I was trying to integrate $\sec^3x$ and discovered that I would have to integrate $\sec x$ in the process. I had not seen the "standard" approach and came up with my own solution, which is apparently quite different:
$$\int \sec xdx = \int \frac{dx}{\cos x}$$
I substituted $u = \sin x$ so that $dx = \frac{du}{\cos x}$. Then
$$\int \frac{dx}{\cos x} = \int \frac{du}{\cos^2x} = \int \frac{du}{1 – \sin^2x} = \int \frac{du}{1 – u^2}$$
The solution to this is $\tanh^{-1}u + C$. Since $u = \sin x$, this means that
$$\int \sec xdx = \tanh^{-1}(\sin x) + C \tag{1}$$
After looking it up, I found out that the standard form of the integral is $$\int\sec x dx = \ln|\text{sec}x + \text{tan}x| + C \tag{2}$$
I couldn't find anything about the alternate form $(1)$ which is, as far as I can tell, equivalent to $(2)$. So, did I make a mistake here?
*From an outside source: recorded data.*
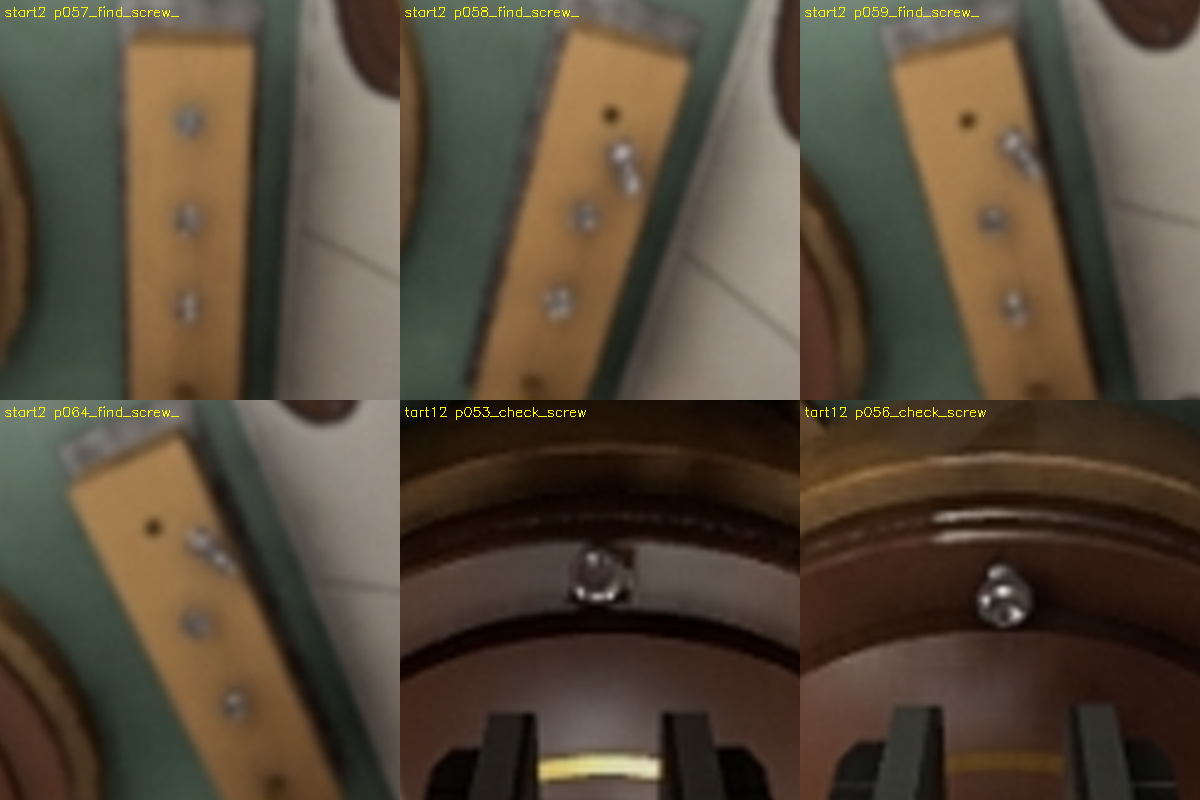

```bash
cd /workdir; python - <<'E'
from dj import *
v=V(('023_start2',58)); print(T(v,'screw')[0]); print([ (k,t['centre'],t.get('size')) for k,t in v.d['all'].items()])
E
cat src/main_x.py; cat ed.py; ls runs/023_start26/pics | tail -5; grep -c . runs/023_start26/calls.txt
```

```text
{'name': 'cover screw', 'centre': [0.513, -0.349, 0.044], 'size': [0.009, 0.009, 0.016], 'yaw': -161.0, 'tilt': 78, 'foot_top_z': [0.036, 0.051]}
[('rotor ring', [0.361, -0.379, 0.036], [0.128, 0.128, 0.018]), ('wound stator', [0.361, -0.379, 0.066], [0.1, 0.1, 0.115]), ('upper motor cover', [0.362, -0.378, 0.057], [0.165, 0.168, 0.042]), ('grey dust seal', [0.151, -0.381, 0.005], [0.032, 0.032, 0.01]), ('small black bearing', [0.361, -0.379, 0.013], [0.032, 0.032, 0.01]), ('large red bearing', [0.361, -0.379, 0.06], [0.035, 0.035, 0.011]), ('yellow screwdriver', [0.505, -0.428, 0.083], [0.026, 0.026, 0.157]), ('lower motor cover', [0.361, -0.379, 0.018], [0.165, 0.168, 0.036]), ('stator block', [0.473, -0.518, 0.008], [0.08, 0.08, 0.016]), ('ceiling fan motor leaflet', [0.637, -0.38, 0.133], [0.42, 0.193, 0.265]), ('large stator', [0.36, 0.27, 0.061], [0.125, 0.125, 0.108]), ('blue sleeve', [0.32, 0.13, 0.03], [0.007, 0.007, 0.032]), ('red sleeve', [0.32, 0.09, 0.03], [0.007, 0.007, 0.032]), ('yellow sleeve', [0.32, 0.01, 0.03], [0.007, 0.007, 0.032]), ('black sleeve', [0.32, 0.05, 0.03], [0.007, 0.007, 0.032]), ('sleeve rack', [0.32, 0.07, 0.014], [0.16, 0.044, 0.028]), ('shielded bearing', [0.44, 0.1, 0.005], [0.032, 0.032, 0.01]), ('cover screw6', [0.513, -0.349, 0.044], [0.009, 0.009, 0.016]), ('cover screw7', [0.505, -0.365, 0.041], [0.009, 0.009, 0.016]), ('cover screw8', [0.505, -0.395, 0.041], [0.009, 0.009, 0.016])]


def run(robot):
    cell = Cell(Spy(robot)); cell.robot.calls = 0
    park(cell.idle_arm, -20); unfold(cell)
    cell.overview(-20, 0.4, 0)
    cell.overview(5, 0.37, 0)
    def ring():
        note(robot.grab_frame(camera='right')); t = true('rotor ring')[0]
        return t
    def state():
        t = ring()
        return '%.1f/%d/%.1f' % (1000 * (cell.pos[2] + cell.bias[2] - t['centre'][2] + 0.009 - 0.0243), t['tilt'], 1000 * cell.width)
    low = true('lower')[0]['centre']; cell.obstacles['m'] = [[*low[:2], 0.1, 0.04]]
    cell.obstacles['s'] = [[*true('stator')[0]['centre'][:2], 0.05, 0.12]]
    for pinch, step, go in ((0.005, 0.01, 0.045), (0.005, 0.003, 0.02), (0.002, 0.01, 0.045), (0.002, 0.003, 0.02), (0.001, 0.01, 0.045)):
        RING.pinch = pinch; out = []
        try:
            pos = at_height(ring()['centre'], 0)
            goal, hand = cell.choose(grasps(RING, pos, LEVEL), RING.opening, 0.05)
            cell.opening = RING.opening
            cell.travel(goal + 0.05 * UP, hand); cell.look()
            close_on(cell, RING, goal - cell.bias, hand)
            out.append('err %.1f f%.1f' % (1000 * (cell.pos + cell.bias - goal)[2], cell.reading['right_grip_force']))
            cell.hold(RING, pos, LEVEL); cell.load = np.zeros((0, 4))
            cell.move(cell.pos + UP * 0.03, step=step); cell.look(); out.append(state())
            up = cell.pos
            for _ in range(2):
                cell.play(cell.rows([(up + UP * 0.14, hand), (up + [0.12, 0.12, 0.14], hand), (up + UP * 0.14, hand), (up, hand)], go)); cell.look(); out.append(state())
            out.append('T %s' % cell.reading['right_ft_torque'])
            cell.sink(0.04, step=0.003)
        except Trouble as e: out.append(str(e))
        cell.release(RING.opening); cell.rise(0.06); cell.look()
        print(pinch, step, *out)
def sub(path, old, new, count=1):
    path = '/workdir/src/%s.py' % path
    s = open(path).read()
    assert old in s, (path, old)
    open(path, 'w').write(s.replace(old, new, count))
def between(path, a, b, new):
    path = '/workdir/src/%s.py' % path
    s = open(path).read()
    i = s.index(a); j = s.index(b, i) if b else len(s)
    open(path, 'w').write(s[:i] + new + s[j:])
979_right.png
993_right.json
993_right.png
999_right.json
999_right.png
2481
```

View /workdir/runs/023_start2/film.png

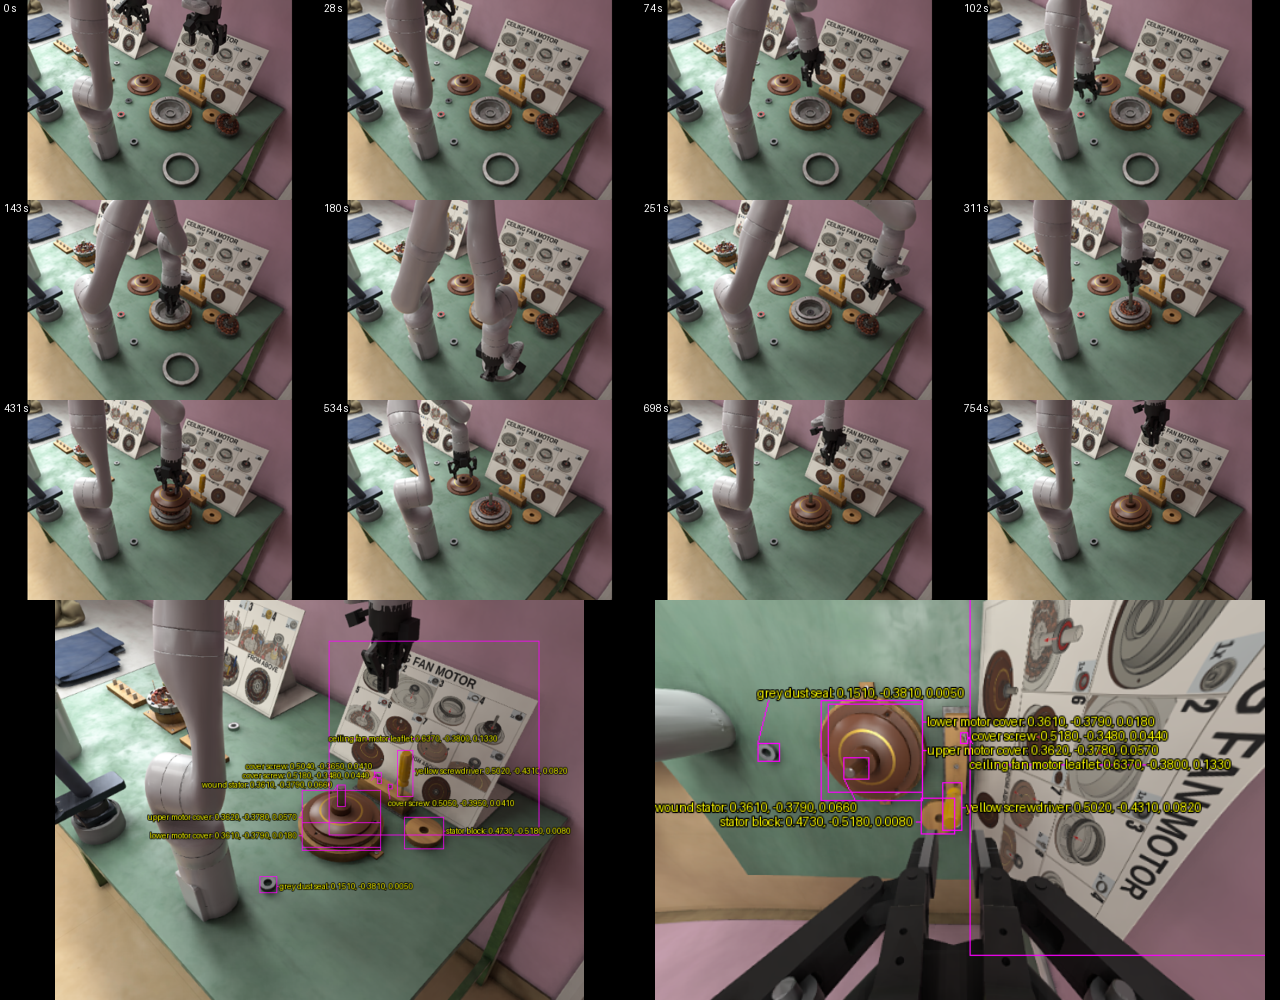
If not, is there a reason to prefer the usual form $(2)$?
Best Answer
$$\begin{align} \tanh^{-1}(\sin x) &=\frac12\ln\left|\frac{1+\sin x}{1-\sin x}\cdot \frac{1/\cos x}{1/\cos x}\right|\\[4pt] &=\frac12\ln\left|\frac{\sec x+\tan x}{\sec x-\tan x}\right| \\[4pt] &=\frac12\ln\left|\frac{\sec x+\tan x}{\sec x-\tan x}\cdot\frac{\sec x+\tan x}{\sec x+\tan x}\right|\\[4pt] &=\phantom{\frac12}\ln\left|\sec x+\tan x\right| \end{align}$$
I believe most introductory calculus books use the equivalent form because their readers are not aware of hyperbolic trigonometric functions or their inverses.